The things that do make sense in this thread are arguments for or against this change being implemented (e.g., why is it bad, why is it good, etc.) as well as technical arguments discussing implementation details, optimizations, potential consensus issues, etc.

The stuff that isn’t adding value to this thread (and should go elsewhere) are things like:

The fact that we haven’t taken a vote on this is bad

the community has spoken and this should be summarily rejected" (the current process doesn’t have a mechanism for actually measuring the community).

I hope everybody considers sound principles for blockchains when deciding EIP-999 and restoring funds in general: 1. Trust minimization, 2. immutability, 4. finality, 9. least authority and 10. adherence are the key ones in this debate.

10 Principles for Blockchain Governance:

  1. Trust Minimization: To reduce the reliance on trusted third parties for entering, processing and finalizing transactions and smart contracts.

  2. Immutability: Accounts, balances and smart contracts cannot be modified except by holders of corresponding private keys by entering transactions according to protocol rules.

  3. Fungibility: Native tokens must all be the same and interchangeable globally.

  4. Finality: Transactions and executed smart contract code cannot be reversed once entered, processed and finalized according to protocol rules.

  5. Censorship resistance: As long as they are compliant with protocol rules, transactions or smart contracts cannot be prevented from being entered, processed and finalized.

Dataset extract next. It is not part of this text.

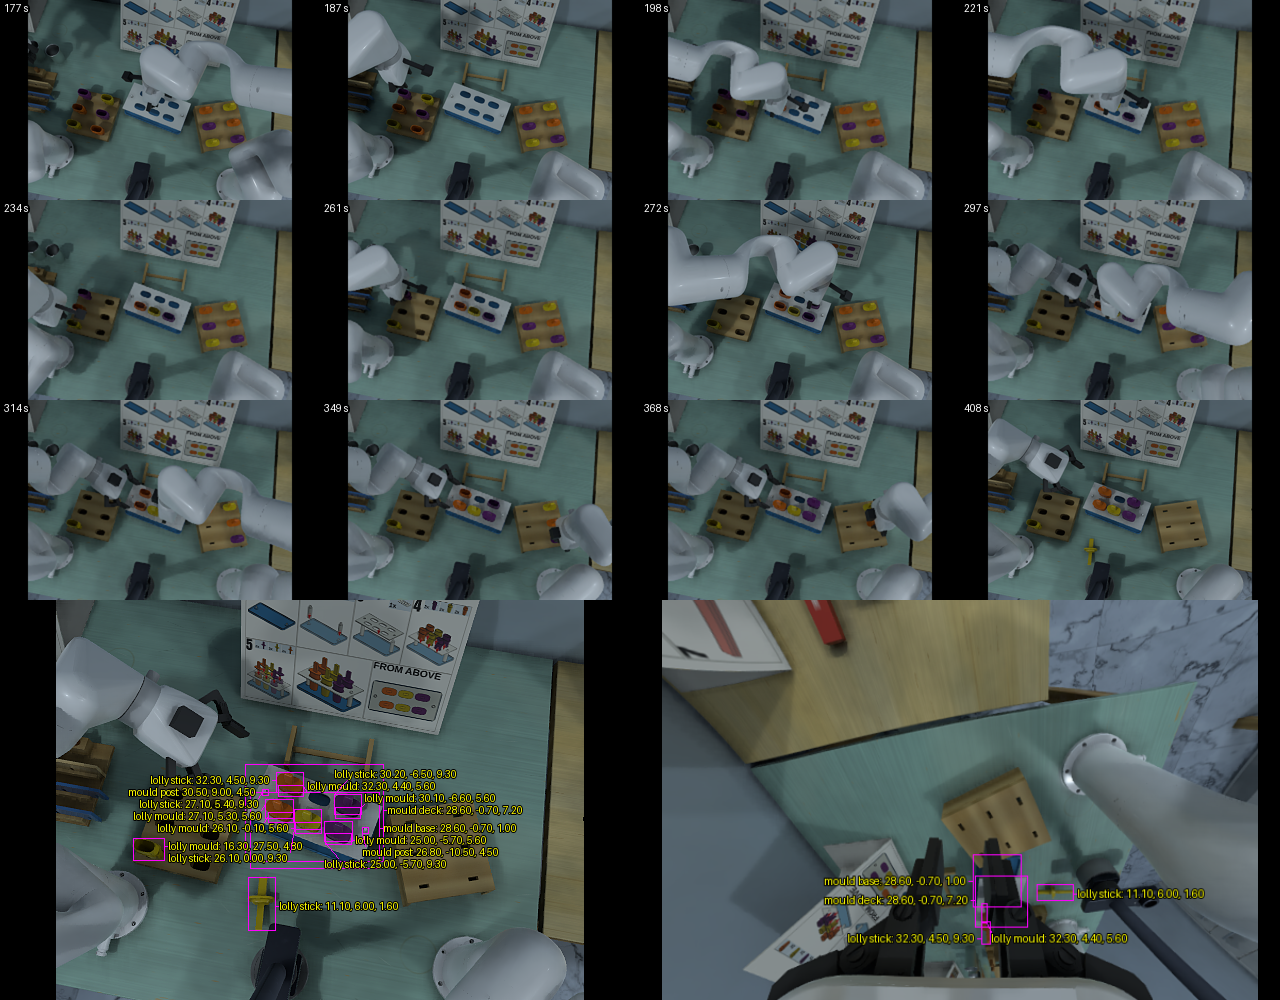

  6. Permissionlessness: As long as they are compliant with protocol rules, anyone from any place in the world can create accounts, enter transactions and smart contracts, or participate in the network as a competent developer, miner, validator, node operator, user, or any other prescribed participant or stakeholder.

  7. Auditability: Transaction and smart contract history must be analyzable and reconcilable by anyone or by holders of corresponding private keys.

  8. Reconcilability: Transaction and smart contract history must match mathematically to the latest and all future states according to protocol rules.

  9. Least authority: Developers, miners, validators, node operators, users, and all other prescribed participants and stakeholders must limit their participation to practicing only the functions of their roles in accordance with protocol rules and these common principles.

  10. Adherence: Developers, miners, validators, node operators, users, and all other participants and stakeholders must make sure they collectively decide and implement future changes to the protocol in accordance with these common principles.